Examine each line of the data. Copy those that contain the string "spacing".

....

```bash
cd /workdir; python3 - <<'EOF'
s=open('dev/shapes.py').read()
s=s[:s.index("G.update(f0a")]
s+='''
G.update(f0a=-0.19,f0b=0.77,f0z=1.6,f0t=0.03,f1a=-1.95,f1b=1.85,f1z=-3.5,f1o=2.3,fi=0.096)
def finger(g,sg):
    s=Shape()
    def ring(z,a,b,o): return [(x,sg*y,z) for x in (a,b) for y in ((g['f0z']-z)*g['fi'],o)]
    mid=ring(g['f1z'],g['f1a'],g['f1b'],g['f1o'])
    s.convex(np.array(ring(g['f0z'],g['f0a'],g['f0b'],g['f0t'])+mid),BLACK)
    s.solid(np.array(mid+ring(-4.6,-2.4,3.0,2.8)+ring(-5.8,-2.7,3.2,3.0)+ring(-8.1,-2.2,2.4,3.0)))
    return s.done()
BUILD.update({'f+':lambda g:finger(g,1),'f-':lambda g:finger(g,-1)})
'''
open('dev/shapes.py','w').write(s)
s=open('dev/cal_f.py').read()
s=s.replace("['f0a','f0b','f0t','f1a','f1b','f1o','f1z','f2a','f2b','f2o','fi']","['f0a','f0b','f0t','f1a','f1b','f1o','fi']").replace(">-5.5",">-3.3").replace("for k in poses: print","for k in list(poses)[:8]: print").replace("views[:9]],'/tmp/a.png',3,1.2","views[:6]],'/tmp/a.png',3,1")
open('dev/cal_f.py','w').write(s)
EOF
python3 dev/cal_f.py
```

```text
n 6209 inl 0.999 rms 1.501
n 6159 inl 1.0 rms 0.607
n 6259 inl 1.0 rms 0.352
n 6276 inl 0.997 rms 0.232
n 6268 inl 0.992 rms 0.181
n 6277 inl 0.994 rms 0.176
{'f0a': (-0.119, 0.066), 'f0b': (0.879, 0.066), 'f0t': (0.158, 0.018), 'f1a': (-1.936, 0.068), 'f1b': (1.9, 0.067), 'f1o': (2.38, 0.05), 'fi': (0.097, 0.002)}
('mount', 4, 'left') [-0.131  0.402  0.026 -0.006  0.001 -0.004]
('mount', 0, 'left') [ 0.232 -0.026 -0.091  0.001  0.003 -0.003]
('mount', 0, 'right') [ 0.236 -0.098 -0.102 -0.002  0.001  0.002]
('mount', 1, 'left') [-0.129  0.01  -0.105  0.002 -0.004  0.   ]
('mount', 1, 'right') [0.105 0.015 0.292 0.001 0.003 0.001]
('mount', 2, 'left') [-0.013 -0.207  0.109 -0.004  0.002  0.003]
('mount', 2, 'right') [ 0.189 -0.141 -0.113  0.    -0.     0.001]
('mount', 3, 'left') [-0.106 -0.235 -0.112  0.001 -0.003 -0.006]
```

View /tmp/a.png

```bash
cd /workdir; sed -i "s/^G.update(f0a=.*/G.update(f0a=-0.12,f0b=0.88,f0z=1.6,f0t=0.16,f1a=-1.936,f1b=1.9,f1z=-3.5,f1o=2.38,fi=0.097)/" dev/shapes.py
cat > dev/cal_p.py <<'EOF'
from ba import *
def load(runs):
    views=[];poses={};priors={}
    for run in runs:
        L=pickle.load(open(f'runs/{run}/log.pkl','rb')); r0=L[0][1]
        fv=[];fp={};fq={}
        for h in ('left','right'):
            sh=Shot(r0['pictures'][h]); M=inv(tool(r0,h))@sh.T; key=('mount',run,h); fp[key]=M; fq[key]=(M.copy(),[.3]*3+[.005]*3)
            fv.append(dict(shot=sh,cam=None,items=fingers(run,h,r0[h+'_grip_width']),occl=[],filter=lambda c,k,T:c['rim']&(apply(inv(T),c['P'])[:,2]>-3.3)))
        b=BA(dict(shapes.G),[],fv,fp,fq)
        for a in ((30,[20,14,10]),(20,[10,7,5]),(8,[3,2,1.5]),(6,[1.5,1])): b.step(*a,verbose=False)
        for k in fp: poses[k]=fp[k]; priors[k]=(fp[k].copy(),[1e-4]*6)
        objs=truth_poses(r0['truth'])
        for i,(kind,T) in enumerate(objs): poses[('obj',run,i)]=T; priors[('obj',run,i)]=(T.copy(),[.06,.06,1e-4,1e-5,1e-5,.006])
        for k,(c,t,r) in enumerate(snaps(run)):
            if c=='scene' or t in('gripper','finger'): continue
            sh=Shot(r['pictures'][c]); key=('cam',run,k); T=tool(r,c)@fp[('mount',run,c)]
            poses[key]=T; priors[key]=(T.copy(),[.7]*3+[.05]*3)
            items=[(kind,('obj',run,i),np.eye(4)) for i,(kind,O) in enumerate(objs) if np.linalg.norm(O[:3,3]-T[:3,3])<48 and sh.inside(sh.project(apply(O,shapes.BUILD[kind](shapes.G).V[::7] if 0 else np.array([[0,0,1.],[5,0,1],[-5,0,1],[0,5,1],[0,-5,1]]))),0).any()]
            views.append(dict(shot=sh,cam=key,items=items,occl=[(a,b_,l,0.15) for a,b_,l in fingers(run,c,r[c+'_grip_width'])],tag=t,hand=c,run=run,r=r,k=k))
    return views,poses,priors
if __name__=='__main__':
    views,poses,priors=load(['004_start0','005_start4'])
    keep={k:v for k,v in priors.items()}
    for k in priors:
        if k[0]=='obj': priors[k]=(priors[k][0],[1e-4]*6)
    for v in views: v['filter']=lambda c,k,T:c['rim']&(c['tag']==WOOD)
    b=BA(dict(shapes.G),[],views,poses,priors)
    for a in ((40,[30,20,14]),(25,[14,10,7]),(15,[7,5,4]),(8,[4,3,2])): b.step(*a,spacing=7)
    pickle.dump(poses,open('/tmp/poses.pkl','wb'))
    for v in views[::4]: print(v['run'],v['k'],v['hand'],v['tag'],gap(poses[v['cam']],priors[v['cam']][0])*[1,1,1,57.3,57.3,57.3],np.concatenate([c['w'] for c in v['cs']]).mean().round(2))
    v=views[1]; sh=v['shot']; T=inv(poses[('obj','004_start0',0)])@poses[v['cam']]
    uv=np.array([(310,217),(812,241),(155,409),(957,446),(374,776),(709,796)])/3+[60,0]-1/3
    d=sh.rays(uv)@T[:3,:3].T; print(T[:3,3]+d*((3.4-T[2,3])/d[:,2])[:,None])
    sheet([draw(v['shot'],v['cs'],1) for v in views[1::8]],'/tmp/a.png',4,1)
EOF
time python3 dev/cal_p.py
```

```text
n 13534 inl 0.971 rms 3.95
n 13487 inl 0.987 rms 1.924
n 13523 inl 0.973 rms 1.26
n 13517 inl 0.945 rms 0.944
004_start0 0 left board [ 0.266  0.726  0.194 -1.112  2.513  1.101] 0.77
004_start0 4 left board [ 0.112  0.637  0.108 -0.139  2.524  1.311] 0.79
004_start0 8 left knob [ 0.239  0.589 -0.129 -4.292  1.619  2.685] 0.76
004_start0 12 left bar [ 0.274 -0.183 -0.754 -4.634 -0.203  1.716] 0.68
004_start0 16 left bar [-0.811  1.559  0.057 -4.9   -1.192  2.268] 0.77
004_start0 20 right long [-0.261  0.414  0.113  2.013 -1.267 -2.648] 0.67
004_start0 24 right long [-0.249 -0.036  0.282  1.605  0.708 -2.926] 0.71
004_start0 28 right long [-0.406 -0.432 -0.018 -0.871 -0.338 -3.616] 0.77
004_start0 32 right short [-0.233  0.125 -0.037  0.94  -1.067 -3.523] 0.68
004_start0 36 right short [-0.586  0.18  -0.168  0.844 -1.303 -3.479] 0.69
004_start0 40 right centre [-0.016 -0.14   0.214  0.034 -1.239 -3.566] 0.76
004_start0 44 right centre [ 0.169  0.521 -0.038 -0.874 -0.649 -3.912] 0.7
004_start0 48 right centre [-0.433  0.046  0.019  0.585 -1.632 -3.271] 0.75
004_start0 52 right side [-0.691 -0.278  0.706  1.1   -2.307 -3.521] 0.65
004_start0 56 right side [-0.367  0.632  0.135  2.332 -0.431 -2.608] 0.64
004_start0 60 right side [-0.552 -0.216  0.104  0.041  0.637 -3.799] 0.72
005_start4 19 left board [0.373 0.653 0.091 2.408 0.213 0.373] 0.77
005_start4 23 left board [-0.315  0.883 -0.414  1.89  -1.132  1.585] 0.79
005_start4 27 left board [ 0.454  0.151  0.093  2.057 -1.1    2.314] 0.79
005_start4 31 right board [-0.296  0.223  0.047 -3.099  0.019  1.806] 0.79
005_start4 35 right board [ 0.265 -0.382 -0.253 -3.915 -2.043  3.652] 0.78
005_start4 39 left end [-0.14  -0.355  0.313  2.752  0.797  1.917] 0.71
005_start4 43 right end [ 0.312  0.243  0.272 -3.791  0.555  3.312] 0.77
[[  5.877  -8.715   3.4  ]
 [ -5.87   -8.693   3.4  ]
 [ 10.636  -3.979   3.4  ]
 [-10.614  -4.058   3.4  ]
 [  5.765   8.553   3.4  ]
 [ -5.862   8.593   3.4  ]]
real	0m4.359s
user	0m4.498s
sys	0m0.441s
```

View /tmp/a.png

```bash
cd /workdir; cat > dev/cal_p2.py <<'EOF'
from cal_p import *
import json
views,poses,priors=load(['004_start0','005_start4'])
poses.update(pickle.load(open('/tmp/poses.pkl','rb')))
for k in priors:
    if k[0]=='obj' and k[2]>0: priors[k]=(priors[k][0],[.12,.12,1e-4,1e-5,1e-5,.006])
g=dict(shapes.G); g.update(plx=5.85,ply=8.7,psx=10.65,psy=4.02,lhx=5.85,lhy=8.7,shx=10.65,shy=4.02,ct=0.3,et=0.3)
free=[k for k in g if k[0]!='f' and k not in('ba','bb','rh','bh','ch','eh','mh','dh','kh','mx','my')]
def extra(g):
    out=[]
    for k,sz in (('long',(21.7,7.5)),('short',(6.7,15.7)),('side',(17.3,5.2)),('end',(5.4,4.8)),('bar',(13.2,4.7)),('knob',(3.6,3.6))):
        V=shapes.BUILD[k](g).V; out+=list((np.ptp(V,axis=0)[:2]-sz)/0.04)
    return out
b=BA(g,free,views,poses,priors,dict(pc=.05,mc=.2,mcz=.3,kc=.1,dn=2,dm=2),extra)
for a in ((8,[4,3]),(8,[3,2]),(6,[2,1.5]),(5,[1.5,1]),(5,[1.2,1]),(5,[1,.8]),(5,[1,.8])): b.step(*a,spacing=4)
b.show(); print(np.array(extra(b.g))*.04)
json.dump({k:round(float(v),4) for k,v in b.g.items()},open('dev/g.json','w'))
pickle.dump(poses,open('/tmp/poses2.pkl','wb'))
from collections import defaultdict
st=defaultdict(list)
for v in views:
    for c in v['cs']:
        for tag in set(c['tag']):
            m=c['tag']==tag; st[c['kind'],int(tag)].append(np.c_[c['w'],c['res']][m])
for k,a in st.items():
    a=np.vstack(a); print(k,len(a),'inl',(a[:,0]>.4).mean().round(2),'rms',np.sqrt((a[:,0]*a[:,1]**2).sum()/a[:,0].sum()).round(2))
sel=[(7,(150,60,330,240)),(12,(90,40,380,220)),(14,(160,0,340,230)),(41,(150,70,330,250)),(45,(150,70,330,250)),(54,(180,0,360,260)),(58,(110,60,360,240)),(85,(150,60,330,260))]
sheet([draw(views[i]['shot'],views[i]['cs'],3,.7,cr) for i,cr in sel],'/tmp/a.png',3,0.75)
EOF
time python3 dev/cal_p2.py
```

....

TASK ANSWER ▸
    for a in ((40,[30,20,14]),(25,[14,10,7]),(15,[7,5,4]),(8,[4,3,2])): b.step(*a,spacing=7)
for a in ((8,[4,3]),(8,[3,2]),(6,[2,1.5]),(5,[1.5,1]),(5,[1.2,1]),(5,[1,.8]),(5,[1,.8])): b.step(*a,spacing=4)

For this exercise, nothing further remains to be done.